Jenny Block says equality is not about payback

There appears to be some confusion and it deserves — it demands — some straightening out.

Simply put: Just because you got less in the past doesn’t mean you get more now. The goal is equality, but there’s no room for backfill. If we were to do that, other people would have to get less. If you were shushed as a child and never allowed to talk, you may feel as if you deserve more talking space now. But it doesn’t work that way. If you were abused as a child, yelled at, harmed, there’s no making up for that by hurting others now. You can’t expect “extra” from people … extra attention, more jobs. Whatever.

It might seem unfair. It is unfair that you were treated poorly. But it doesn’t give you an all-access card to the future. If things worked that way, women would have it all and men would be licking their boots. If things worked that way, Jews would have it all and Germans would be their lifetime butlers. If that were true, African-Americans would be the slave owners and their former masters would be picking their cotton. But equality means equality for all.

Life isn’t about retribution … or it shouldn’t be, because it can’t be. Nothing can pay women back for the rape and abuse and inability to control their own lives and bodies visited upon them for centuries. Nothing magic want can bring back 6 million murdered in the Holocaust. Nothing can undo the literal and figurative wounds and scars of kidnapping and enslaving an entire race of people.

The same is true in relationships. It sucks if your last partner always tried to one up you or interrupted you or yelled at you or made you feel small. But it’s not “standing up for yourself” if you do that to your next partner. The next person in your life is not there to make up for the wrongs of the last. They are a whole new person with a whole new slate and if you want a relationship with that person, you can’t cast upon them the sins of their predecessors.

There’s a second arm to this, which is that you don’t get more for doing more. Every mom knows that. She does all the things and is lucky to get a thank you. Hopefully she does those things because she wants to, she chooses to, she loves her family.
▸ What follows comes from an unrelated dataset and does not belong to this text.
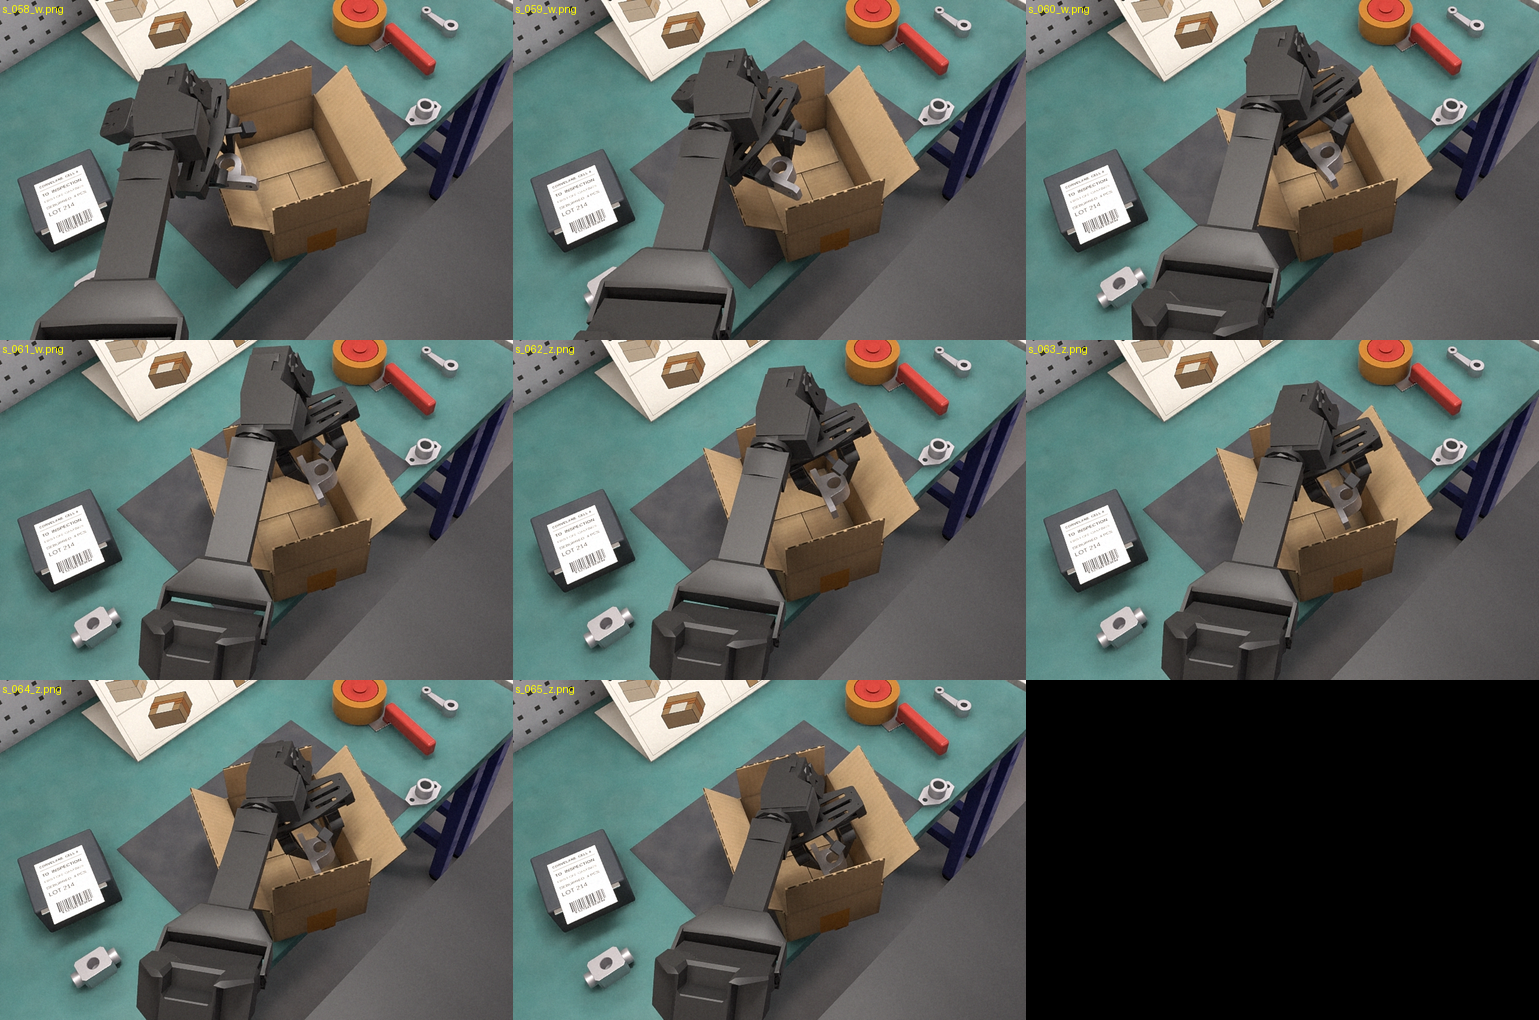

If she’s doing it for accolades, she’s fighting an uphill battle.

If you did all the things for your last partner, that in no way means this new partner is supposed to do all the things for you.

It’s not a matter of it being your turn. If you do all the things for your new partner because you want the positive reaction that your former partner didn’t give you, that’s a non-starter. A new relationship is not a do-over or a make-up or anything of the like. It’s a whole new game with all new rules and a brand new player. There’s no chance of an equal partnership if the new partner’s role is to make up for your last partner’s behavior. That’s not equality.

Equality isn’t a pie. But if you need it to be, then the metaphor goes like this: There is enough for everyone to have a piece.

One piece. Their share. That means that if you take more than your share, someone has to do without. Even if you didn’t get any pie in the past or your piece was tiny or your piece was stale or your piece was strawberry and your allergic, you still only get your share now. And your share is equal to everyone else’s regardless of the past. In relationships and in life, there are no slices of retribution pie.

The thing is, life isn’t fair. It isn’t. Kim gets to be a Kardashian and you don’t. Meghan gets to be a real life princess and you don’t. Lottery winners get to throw their money into the wind and you don’t. That’s just the way it goes.

You don’t get more now because you got less in the past because if you do, someone else suffers. And their suffering now might feel good in that moment but it doesn’t actually fix anything. It just sets the cycle in motion, an endless cycle of retribution and inequality. I’m not talking about punishing criminals. They belong in jail. I’m talking about expecting payback from society at large or a specific partner who is not the doer of the wrong against you.

Here’s how we end the cycle. We do what the Jews who escaped and survived the Holocaust did: They made lives for themselves and ensured a better life for their children. There was no retribution. There was no government assistance. There was no one paying them back for the crimes committed against them (other than the justice of prosecuting the Nazis). There was coming to a country where they didn’t speak the language and knew no one and they had nothing. So the first person helped the next and so on and so on. No one said, “You owe me” or “I can’t.”

Here’s the thing: Ultimately you’re not going to get more than your fair share. The world isn’t going to pay you back. Some days I wish it would. But, as the saying goes, if wishes were fishes, we’d all be swimming in the sea.

And so it goes with relationships. You don’t get paid back for the damages done by partners past. And you don’t get to punish the next partner for that past partner’s sins. I mean you can, but the new one won’t stay long if you do. (Well, she shouldn’t anyway.)

The vast majority of us have been hurt. Too many of us have been assaulted and abused or wronged or controlled or mistreated … by the world at large and by our very own partners. That’s the past. Now, all we have is, well, now. So right here, right now, let’s commit to equality for all the people for all the partners for all relationships, intimate or otherwise.

Let’s commit to not expecting those in our present to make up for the past. Let’s commit to ending the cycle. Let’s commit to fairly slicing the pie.